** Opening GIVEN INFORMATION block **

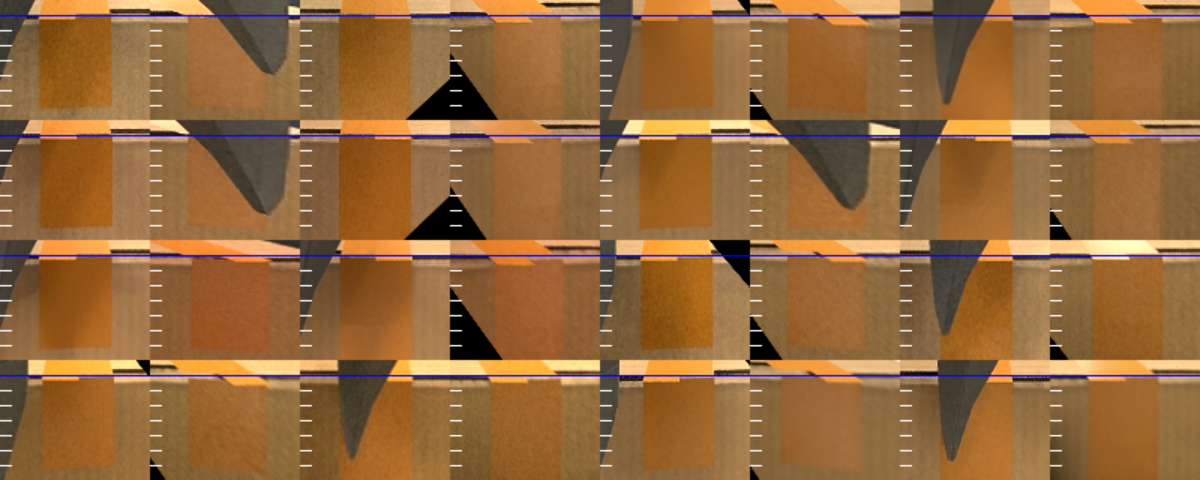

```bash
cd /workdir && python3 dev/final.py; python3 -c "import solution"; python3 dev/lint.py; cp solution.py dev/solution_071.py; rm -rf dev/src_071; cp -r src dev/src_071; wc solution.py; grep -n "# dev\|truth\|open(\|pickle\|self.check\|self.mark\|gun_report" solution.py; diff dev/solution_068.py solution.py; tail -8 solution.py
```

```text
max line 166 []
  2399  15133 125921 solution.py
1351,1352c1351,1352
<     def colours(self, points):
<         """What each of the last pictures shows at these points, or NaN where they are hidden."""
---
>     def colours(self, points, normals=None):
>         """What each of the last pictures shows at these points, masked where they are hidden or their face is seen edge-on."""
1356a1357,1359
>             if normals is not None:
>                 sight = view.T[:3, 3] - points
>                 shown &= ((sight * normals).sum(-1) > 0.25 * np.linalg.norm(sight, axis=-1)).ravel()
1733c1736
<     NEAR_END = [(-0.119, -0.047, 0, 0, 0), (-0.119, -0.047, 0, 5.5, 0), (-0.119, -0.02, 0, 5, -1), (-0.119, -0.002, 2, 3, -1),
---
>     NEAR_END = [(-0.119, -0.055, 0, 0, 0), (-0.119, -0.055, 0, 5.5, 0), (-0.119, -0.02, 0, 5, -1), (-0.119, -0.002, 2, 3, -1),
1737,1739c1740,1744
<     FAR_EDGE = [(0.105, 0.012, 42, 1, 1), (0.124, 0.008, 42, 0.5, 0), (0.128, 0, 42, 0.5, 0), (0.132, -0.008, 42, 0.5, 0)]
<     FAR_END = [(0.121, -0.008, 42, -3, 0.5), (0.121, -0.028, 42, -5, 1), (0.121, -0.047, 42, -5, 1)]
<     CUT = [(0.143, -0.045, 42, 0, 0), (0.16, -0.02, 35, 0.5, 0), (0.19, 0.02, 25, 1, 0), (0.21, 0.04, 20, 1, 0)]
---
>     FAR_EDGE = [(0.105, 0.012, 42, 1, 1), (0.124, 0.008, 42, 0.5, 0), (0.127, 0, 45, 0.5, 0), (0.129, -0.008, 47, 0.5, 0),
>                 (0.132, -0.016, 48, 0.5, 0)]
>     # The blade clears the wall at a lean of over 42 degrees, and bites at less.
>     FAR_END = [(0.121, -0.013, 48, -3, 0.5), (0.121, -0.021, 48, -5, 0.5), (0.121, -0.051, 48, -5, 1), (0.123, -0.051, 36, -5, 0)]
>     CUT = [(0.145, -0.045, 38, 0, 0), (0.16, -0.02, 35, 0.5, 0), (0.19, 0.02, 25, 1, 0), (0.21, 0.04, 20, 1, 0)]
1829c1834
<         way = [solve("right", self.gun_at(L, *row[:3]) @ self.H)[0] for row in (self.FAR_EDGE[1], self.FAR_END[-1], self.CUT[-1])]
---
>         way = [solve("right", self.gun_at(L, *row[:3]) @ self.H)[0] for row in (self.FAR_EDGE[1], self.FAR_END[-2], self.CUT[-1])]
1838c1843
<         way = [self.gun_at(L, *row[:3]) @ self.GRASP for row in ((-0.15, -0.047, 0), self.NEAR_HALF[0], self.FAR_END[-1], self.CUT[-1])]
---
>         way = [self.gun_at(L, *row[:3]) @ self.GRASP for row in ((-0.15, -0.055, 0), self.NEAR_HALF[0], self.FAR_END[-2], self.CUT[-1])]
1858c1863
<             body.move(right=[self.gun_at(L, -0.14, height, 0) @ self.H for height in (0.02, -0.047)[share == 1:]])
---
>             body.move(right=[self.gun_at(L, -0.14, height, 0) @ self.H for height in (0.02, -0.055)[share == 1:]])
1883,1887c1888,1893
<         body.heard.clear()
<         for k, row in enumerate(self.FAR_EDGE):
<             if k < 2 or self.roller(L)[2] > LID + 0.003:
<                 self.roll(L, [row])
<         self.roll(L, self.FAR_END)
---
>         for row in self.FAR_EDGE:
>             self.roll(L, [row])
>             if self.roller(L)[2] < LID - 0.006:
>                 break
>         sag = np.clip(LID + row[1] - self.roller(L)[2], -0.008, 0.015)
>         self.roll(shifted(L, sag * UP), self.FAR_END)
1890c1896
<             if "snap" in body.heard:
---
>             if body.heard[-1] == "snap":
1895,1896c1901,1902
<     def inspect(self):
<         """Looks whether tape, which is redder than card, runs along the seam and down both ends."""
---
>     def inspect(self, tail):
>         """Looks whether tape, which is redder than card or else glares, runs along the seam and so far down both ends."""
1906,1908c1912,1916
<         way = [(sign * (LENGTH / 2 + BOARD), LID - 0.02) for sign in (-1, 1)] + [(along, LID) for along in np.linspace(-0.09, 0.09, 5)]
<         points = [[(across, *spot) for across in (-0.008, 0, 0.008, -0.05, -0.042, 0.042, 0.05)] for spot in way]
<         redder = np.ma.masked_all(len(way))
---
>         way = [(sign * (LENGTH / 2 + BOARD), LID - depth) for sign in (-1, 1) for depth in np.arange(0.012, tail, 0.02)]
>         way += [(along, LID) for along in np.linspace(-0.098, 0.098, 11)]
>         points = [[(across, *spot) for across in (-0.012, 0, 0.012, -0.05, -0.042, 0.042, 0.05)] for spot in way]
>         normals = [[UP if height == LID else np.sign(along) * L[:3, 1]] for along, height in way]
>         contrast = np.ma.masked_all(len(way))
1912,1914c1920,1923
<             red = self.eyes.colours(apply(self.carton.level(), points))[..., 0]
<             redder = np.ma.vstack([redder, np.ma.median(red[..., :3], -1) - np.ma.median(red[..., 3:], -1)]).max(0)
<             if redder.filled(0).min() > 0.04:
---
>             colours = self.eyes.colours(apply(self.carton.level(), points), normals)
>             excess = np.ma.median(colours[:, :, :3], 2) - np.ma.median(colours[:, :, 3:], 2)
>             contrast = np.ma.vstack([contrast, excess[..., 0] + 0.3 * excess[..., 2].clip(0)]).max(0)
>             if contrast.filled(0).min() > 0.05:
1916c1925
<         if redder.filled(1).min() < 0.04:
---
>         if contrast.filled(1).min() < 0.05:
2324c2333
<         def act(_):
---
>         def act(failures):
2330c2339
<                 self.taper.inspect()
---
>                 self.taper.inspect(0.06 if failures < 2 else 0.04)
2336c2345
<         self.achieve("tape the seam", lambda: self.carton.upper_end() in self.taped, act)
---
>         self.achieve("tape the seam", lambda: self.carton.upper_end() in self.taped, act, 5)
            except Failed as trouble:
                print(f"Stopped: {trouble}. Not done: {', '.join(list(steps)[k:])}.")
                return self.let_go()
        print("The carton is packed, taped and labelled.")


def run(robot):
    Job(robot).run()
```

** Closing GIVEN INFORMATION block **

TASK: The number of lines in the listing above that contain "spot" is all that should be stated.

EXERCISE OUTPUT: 2